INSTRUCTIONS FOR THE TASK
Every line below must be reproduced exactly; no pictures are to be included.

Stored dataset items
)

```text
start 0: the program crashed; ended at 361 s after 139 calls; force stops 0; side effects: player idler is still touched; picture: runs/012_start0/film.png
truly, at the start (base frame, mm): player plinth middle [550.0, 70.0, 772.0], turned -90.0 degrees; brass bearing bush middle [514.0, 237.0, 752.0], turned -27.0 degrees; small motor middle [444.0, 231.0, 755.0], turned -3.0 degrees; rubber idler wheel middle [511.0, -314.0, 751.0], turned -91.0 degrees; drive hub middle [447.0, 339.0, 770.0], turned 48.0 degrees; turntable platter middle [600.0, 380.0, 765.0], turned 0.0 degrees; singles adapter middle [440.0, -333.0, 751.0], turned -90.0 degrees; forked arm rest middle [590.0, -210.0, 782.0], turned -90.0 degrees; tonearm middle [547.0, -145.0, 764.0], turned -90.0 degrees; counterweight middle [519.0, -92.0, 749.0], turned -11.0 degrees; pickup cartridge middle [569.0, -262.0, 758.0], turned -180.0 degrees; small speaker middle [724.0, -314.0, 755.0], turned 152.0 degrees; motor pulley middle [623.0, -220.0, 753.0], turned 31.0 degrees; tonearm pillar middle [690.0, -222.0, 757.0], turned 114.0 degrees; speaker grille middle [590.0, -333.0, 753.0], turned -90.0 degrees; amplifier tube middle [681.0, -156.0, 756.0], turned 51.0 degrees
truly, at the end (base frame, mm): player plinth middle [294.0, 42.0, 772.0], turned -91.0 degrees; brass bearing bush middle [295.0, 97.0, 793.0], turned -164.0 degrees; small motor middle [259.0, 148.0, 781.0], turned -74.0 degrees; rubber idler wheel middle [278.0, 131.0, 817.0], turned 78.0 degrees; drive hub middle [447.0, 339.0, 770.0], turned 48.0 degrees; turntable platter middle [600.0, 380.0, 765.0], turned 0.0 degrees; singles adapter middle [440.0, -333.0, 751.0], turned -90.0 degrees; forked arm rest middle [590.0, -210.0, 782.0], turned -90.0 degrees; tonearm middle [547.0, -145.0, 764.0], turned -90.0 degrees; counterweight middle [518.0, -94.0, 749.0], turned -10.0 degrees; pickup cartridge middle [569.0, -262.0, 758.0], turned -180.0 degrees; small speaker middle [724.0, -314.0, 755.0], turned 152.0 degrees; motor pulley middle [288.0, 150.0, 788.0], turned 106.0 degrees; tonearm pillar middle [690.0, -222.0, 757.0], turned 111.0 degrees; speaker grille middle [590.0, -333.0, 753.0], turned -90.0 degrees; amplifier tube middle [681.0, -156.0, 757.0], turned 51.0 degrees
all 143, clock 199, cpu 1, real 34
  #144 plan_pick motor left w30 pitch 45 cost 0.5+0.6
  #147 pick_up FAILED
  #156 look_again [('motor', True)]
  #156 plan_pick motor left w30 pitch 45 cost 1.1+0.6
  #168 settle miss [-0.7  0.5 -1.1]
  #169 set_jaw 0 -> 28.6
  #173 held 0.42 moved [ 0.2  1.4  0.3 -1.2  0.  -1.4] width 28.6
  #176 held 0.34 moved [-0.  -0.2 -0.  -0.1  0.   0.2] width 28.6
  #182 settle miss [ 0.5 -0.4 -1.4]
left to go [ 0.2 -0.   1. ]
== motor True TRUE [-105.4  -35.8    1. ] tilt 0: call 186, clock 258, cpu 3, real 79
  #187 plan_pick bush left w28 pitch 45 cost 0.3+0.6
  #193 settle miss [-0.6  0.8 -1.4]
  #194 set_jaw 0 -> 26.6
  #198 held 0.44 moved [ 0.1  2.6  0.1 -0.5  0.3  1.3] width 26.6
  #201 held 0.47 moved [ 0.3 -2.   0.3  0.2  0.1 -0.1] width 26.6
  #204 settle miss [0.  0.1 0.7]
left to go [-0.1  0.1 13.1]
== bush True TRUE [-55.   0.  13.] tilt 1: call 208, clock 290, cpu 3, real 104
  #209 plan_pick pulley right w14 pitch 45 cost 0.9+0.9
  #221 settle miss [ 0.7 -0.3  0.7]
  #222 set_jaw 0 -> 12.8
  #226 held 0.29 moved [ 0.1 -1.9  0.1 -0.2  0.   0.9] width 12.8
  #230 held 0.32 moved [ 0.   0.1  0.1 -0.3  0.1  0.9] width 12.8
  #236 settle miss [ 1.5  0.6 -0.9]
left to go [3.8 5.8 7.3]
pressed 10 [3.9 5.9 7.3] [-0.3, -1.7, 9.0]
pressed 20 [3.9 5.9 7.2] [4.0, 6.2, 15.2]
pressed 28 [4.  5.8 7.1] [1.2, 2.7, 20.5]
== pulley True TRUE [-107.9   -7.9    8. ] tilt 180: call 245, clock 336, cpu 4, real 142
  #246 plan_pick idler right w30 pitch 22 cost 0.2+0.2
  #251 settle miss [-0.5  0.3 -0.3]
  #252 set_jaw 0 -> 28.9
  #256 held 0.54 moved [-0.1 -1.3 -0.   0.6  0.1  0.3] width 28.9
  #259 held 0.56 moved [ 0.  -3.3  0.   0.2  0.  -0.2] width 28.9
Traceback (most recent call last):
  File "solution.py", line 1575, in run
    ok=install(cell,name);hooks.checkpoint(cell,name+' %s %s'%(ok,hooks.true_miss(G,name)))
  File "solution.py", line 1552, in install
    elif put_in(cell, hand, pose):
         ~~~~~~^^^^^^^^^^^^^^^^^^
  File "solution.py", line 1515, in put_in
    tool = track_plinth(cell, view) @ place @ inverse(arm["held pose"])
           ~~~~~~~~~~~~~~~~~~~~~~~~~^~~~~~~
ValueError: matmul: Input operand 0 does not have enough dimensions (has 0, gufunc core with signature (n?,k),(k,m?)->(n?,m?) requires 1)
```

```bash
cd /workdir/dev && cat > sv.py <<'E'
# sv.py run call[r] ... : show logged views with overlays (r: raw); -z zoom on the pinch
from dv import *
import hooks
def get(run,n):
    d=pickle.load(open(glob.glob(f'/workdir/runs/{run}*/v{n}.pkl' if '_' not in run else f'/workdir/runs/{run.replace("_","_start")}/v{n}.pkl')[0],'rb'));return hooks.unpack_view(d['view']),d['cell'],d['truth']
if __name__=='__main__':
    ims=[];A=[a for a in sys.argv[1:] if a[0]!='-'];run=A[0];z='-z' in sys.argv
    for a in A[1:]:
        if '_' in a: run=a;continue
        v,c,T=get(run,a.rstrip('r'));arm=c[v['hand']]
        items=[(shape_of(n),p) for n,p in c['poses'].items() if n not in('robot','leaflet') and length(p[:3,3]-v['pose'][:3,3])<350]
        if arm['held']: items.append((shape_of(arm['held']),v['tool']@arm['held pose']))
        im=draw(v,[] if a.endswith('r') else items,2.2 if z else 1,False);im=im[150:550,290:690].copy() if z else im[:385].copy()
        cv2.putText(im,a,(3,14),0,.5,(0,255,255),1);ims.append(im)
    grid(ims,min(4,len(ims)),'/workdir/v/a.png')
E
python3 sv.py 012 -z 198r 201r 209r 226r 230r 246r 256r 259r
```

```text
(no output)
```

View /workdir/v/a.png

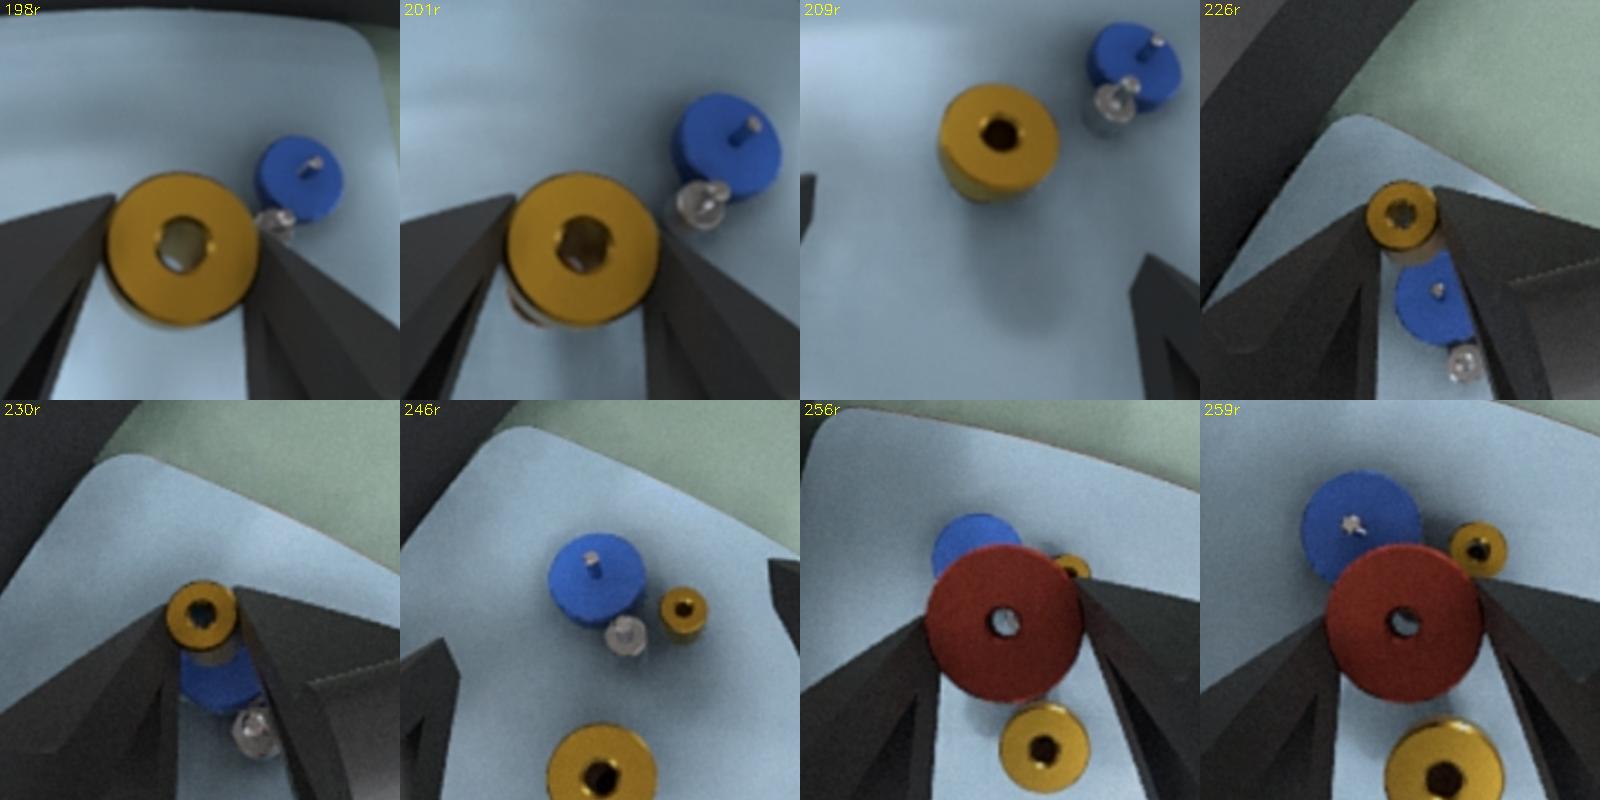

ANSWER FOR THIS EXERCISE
)

```text
start 0: the program crashed; ended at 361 s after 139 calls; force stops 0; side effects: player idler is still touched; picture: runs/012_start0/film.png
truly, at the start (base frame, mm): player plinth middle [550.0, 70.0, 772.0], turned -90.0 degrees; brass bearing bush middle [514.0, 237.0, 752.0], turned -27.0 degrees; small motor middle [444.0, 231.0, 755.0], turned -3.0 degrees; rubber idler wheel middle [511.0, -314.0, 751.0], turned -91.0 degrees; drive hub middle [447.0, 339.0, 770.0], turned 48.0 degrees; turntable platter middle [600.0, 380.0, 765.0], turned 0.0 degrees; singles adapter middle [440.0, -333.0, 751.0], turned -90.0 degrees; forked arm rest middle [590.0, -210.0, 782.0], turned -90.0 degrees; tonearm middle [547.0, -145.0, 764.0], turned -90.0 degrees; counterweight middle [519.0, -92.0, 749.0], turned -11.0 degrees; pickup cartridge middle [569.0, -262.0, 758.0], turned -180.0 degrees; small speaker middle [724.0, -314.0, 755.0], turned 152.0 degrees; motor pulley middle [623.0, -220.0, 753.0], turned 31.0 degrees; tonearm pillar middle [690.0, -222.0, 757.0], turned 114.0 degrees; speaker grille middle [590.0, -333.0, 753.0], turned -90.0 degrees; amplifier tube middle [681.0, -156.0, 756.0], turned 51.0 degrees
truly, at the end (base frame, mm): player plinth middle [294.0, 42.0, 772.0], turned -91.0 degrees; brass bearing bush middle [295.0, 97.0, 793.0], turned -164.0 degrees; small motor middle [259.0, 148.0, 781.0], turned -74.0 degrees; rubber idler wheel middle [278.0, 131.0, 817.0], turned 78.0 degrees; drive hub middle [447.0, 339.0, 770.0], turned 48.0 degrees; turntable platter middle [600.0, 380.0, 765.0], turned 0.0 degrees; singles adapter middle [440.0, -333.0, 751.0], turned -90.0 degrees; forked arm rest middle [590.0, -210.0, 782.0], turned -90.0 degrees; tonearm middle [547.0, -145.0, 764.0], turned -90.0 degrees; counterweight middle [518.0, -94.0, 749.0], turned -10.0 degrees; pickup cartridge middle [569.0, -262.0, 758.0], turned -180.0 degrees; small speaker middle [724.0, -314.0, 755.0], turned 152.0 degrees; motor pulley middle [288.0, 150.0, 788.0], turned 106.0 degrees; tonearm pillar middle [690.0, -222.0, 757.0], turned 111.0 degrees; speaker grille middle [590.0, -333.0, 753.0], turned -90.0 degrees; amplifier tube middle [681.0, -156.0, 757.0], turned 51.0 degrees
all 143, clock 199, cpu 1, real 34
  #144 plan_pick motor left w30 pitch 45 cost 0.5+0.6
  #147 pick_up FAILED
  #156 look_again [('motor', True)]
  #156 plan_pick motor left w30 pitch 45 cost 1.1+0.6
  #168 settle miss [-0.7  0.5 -1.1]
  #169 set_jaw 0 -> 28.6
  #173 held 0.42 moved [ 0.2  1.4  0.3 -1.2  0.  -1.4] width 28.6
  #176 held 0.34 moved [-0.  -0.2 -0.  -0.1  0.   0.2] width 28.6
  #182 settle miss [ 0.5 -0.4 -1.4]
left to go [ 0.2 -0.   1. ]
== motor True TRUE [-105.4  -35.8    1. ] tilt 0: call 186, clock 258, cpu 3, real 79
  #187 plan_pick bush left w28 pitch 45 cost 0.3+0.6
  #193 settle miss [-0.6  0.8 -1.4]
  #194 set_jaw 0 -> 26.6
  #198 held 0.44 moved [ 0.1  2.6  0.1 -0.5  0.3  1.3] width 26.6
  #201 held 0.47 moved [ 0.3 -2.   0.3  0.2  0.1 -0.1] width 26.6
  #204 settle miss [0.  0.1 0.7]
left to go [-0.1  0.1 13.1]
== bush True TRUE [-55.   0.  13.] tilt 1: call 208, clock 290, cpu 3, real 104
  #209 plan_pick pulley right w14 pitch 45 cost 0.9+0.9
  #221 settle miss [ 0.7 -0.3  0.7]
  #222 set_jaw 0 -> 12.8
  #226 held 0.29 moved [ 0.1 -1.9  0.1 -0.2  0.   0.9] width 12.8
  #230 held 0.32 moved [ 0.   0.1  0.1 -0.3  0.1  0.9] width 12.8
  #236 settle miss [ 1.5  0.6 -0.9]
left to go [3.8 5.8 7.3]
pressed 10 [3.9 5.9 7.3] [-0.3, -1.7, 9.0]
pressed 20 [3.9 5.9 7.2] [4.0, 6.2, 15.2]
pressed 28 [4.  5.8 7.1] [1.2, 2.7, 20.5]
== pulley True TRUE [-107.9   -7.9    8. ] tilt 180: call 245, clock 336, cpu 4, real 142
  #246 plan_pick idler right w30 pitch 22 cost 0.2+0.2
  #251 settle miss [-0.5  0.3 -0.3]
  #252 set_jaw 0 -> 28.9
  #256 held 0.54 moved [-0.1 -1.3 -0.   0.6  0.1  0.3] width 28.9
  #259 held 0.56 moved [ 0.  -3.3  0.   0.2  0.  -0.2] width 28.9
Traceback (most recent call last):
  File "solution.py", line 1575, in run
    ok=install(cell,name);hooks.checkpoint(cell,name+' %s %s'%(ok,hooks.true_miss(G,name)))
  File "solution.py", line 1552, in install
    elif put_in(cell, hand, pose):
         ~~~~~~^^^^^^^^^^^^^^^^^^
  File "solution.py", line 1515, in put_in
    tool = track_plinth(cell, view) @ place @ inverse(arm["held pose"])
           ~~~~~~~~~~~~~~~~~~~~~~~~~^~~~~~~
ValueError: matmul: Input operand 0 does not have enough dimensions (has 0, gufunc core with signature (n?,k),(k,m?)->(n?,m?) requires 1)
```

```bash
cd /workdir/dev && cat > sv.py <<'E'
# sv.py run call[r] ... : show logged views with overlays (r: raw); -z zoom on the pinch
from dv import *
import hooks
def get(run,n):
    d=pickle.load(open(glob.glob(f'/workdir/runs/{run}*/v{n}.pkl' if '_' not in run else f'/workdir/runs/{run.replace("_","_start")}/v{n}.pkl')[0],'rb'));return hooks.unpack_view(d['view']),d['cell'],d['truth']
if __name__=='__main__':
    ims=[];A=[a for a in sys.argv[1:] if a[0]!='-'];run=A[0];z='-z' in sys.argv
    for a in A[1:]:
        if '_' in a: run=a;continue
        v,c,T=get(run,a.rstrip('r'));arm=c[v['hand']]
        items=[(shape_of(n),p) for n,p in c['poses'].items() if n not in('robot','leaflet') and length(p[:3,3]-v['pose'][:3,3])<350]
        if arm['held']: items.append((shape_of(arm['held']),v['tool']@arm['held pose']))
        im=draw(v,[] if a.endswith('r') else items,2.2 if z else 1,False);im=im[150:550,290:690].copy() if z else im[:385].copy()
        cv2.putText(im,a,(3,14),0,.5,(0,255,255),1);ims.append(im)
    grid(ims,min(4,len(ims)),'/workdir/v/a.png')
E
python3 sv.py 012 -z 198r 201r 209r 226r 230r 246r 256r 259r
```

```text
(no output)
```

View /workdir/v/a.png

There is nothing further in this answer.